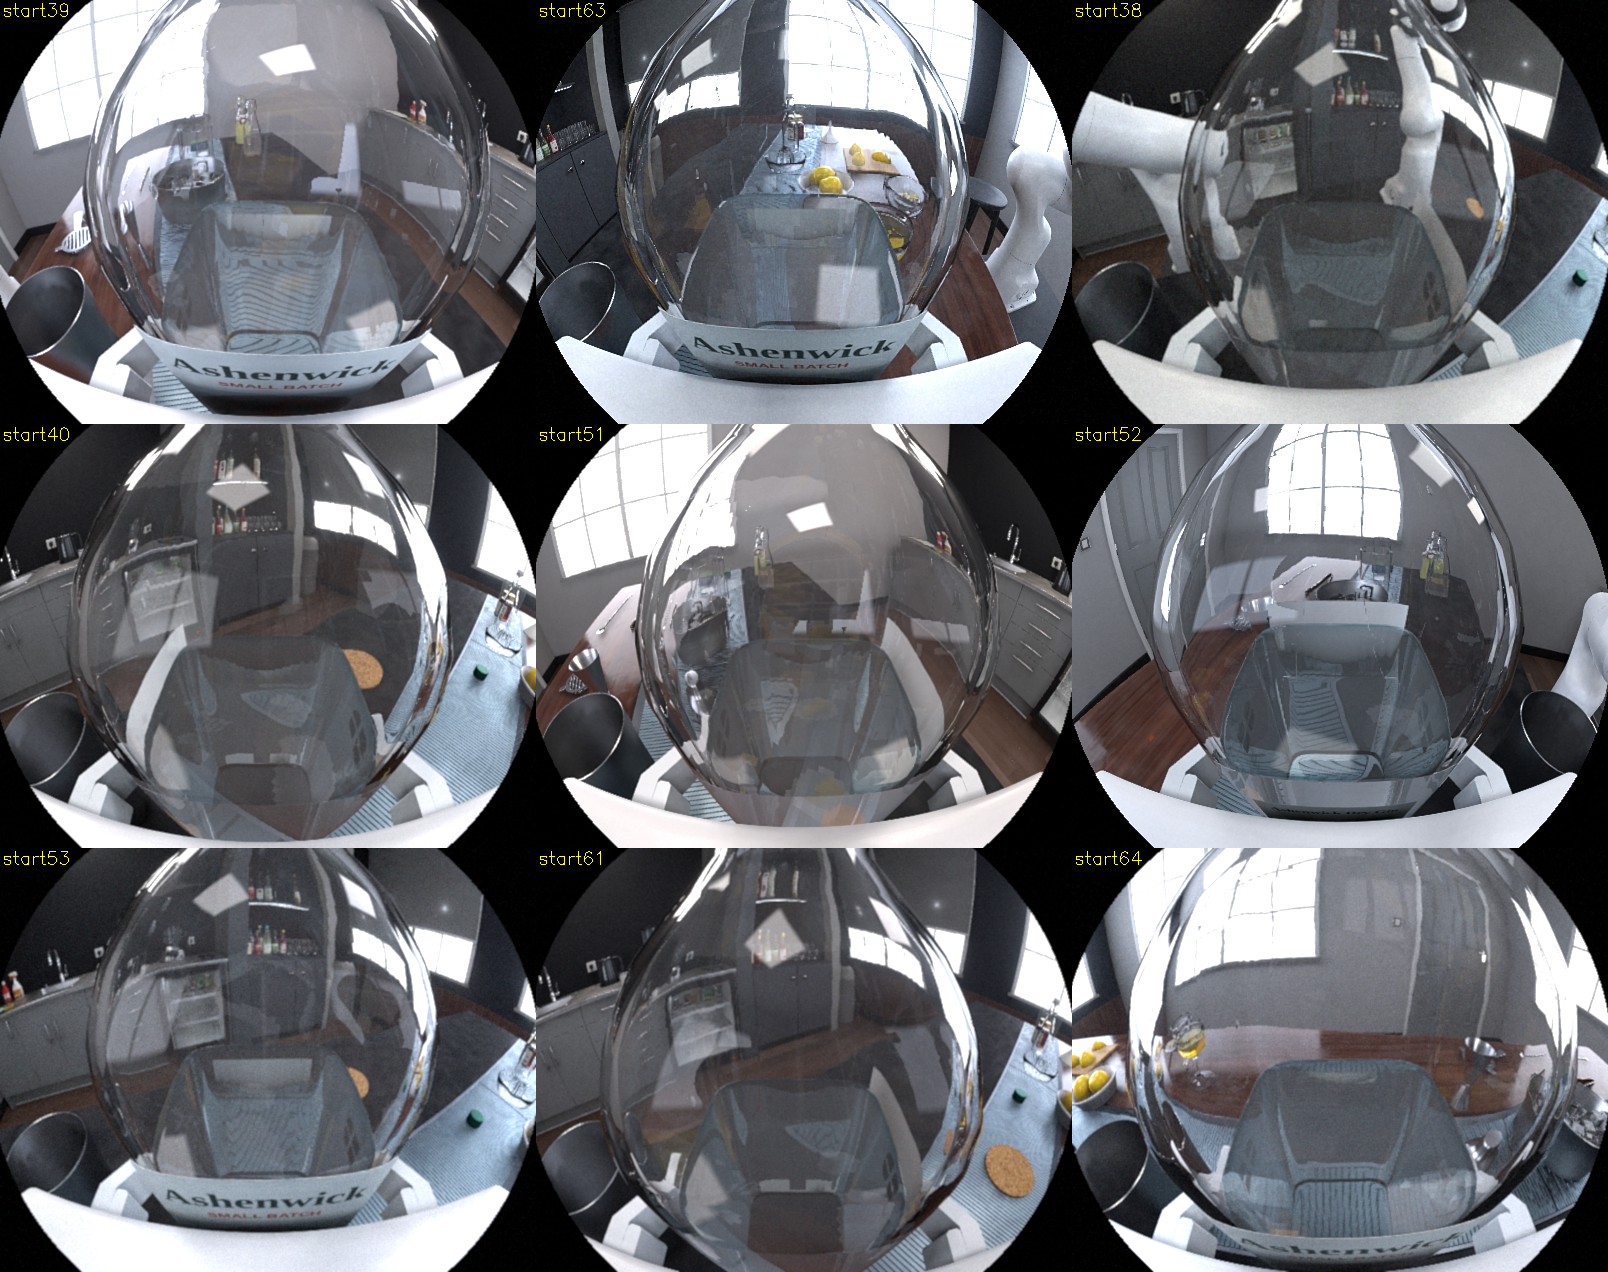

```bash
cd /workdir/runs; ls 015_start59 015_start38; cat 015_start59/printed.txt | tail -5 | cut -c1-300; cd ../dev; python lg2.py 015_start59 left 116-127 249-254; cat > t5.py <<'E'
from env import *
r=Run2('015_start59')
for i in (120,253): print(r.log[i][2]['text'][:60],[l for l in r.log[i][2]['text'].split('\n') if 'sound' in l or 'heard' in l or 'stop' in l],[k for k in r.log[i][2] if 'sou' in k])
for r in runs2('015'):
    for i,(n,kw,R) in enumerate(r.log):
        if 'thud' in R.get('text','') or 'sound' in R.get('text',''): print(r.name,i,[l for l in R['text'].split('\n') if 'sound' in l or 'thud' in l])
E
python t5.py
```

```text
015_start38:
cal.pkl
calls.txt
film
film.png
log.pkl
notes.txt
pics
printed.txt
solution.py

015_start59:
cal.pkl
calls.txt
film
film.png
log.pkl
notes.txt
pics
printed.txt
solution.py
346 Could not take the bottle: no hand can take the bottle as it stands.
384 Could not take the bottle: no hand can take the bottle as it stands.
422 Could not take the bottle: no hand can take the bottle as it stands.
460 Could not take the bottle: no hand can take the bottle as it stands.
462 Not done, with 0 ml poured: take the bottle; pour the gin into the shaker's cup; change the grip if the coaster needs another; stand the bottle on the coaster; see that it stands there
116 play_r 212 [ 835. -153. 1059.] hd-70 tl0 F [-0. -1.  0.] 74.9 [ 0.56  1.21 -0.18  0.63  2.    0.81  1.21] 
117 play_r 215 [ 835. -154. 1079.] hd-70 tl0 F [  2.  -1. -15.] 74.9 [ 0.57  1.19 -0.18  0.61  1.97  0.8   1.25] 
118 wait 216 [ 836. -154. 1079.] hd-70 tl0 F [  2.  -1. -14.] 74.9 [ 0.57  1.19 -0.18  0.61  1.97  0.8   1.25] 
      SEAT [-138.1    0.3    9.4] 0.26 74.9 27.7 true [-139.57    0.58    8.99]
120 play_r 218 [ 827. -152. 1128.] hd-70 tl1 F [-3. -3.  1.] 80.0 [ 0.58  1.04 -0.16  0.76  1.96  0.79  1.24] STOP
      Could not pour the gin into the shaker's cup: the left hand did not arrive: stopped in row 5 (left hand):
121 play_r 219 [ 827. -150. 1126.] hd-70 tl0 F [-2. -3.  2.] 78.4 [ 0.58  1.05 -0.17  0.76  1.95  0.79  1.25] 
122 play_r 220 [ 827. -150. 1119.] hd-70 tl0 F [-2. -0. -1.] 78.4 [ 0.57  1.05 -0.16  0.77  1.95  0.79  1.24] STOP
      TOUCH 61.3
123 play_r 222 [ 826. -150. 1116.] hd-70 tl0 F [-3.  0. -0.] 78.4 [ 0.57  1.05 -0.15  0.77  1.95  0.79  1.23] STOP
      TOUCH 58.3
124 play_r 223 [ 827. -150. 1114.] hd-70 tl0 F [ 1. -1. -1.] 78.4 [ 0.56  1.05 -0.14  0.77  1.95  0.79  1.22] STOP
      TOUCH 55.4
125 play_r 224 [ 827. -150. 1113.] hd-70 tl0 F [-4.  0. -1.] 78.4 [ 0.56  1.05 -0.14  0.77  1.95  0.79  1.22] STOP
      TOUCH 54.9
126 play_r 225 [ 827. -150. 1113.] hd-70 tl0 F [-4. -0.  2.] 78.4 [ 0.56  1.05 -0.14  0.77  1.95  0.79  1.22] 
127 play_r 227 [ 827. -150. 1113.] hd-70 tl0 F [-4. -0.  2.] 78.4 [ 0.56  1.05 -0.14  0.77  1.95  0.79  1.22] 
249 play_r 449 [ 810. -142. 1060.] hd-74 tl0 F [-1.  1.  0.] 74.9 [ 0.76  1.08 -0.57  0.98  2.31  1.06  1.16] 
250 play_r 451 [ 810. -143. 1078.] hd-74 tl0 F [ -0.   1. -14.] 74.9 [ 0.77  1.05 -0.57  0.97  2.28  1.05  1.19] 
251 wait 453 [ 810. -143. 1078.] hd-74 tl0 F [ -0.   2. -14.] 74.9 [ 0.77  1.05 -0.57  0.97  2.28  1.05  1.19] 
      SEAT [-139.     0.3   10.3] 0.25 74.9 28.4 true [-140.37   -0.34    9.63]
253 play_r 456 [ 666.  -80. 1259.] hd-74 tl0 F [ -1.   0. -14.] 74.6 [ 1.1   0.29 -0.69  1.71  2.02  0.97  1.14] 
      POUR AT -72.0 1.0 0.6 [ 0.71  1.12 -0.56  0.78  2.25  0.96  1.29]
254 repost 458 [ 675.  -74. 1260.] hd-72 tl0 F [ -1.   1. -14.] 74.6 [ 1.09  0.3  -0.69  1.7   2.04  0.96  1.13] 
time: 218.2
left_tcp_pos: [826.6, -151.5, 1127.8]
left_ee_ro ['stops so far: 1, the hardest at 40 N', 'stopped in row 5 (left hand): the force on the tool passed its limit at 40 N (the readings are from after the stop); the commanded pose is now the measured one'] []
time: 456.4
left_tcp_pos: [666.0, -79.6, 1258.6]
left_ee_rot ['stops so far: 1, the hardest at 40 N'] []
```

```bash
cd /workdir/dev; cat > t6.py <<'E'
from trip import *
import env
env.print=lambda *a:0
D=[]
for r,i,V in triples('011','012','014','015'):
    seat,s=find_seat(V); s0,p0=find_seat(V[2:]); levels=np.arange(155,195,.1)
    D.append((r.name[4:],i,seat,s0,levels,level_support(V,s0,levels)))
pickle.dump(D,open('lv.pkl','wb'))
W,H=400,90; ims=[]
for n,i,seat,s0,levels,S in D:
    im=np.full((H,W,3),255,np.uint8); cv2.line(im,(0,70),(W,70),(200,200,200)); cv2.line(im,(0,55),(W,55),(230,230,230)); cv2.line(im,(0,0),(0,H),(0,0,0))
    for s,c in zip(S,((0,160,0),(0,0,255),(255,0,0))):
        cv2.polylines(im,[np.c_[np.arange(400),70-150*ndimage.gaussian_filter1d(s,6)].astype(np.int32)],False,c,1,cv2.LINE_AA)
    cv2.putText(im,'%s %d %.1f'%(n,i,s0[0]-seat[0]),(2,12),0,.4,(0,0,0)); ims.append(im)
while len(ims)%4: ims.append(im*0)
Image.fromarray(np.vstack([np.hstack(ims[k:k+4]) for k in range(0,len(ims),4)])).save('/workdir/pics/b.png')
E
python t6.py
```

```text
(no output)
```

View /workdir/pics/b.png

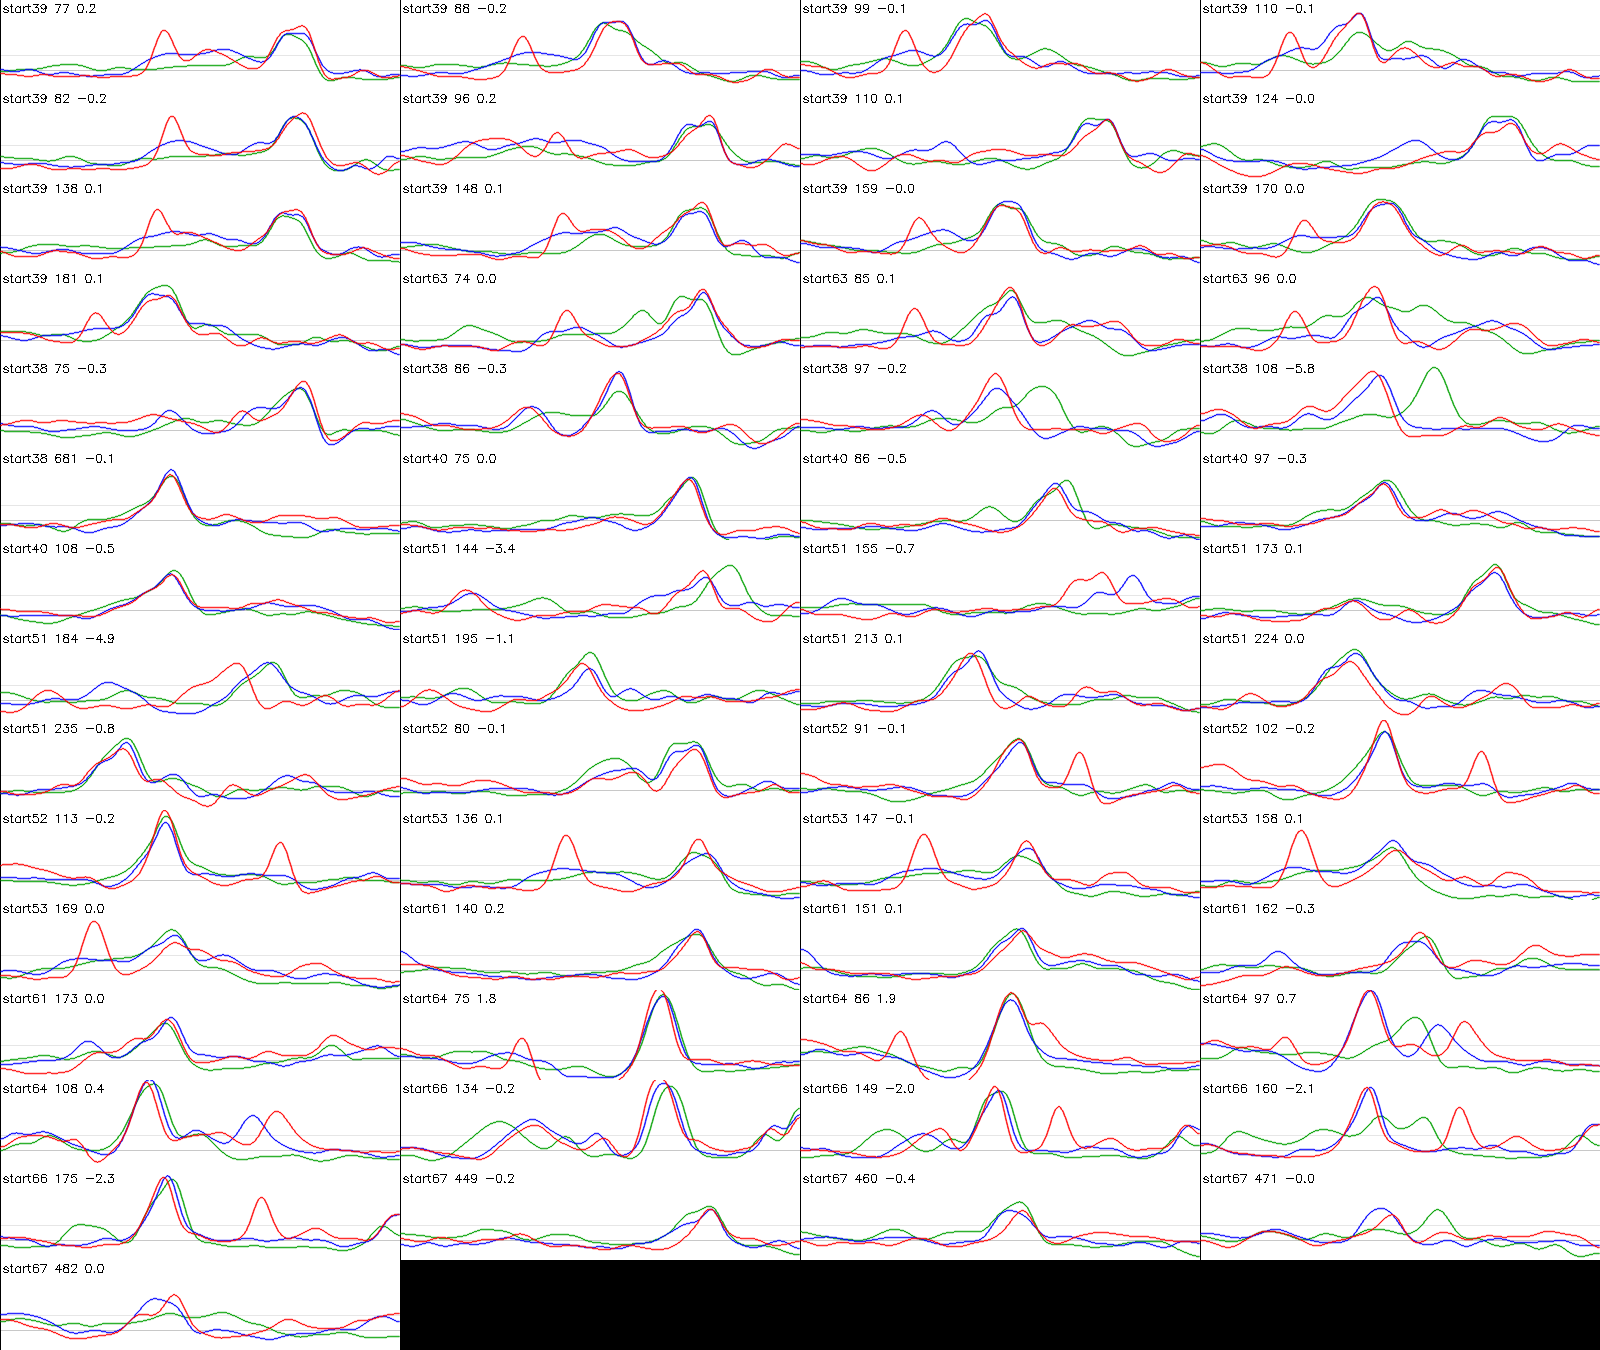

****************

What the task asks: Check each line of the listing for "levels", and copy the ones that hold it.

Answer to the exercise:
    seat,s=find_seat(V); s0,p0=find_seat(V[2:]); levels=np.arange(155,195,.1)
    D.append((r.name[4:],i,seat,s0,levels,level_support(V,s0,levels)))
for n,i,seat,s0,levels,S in D:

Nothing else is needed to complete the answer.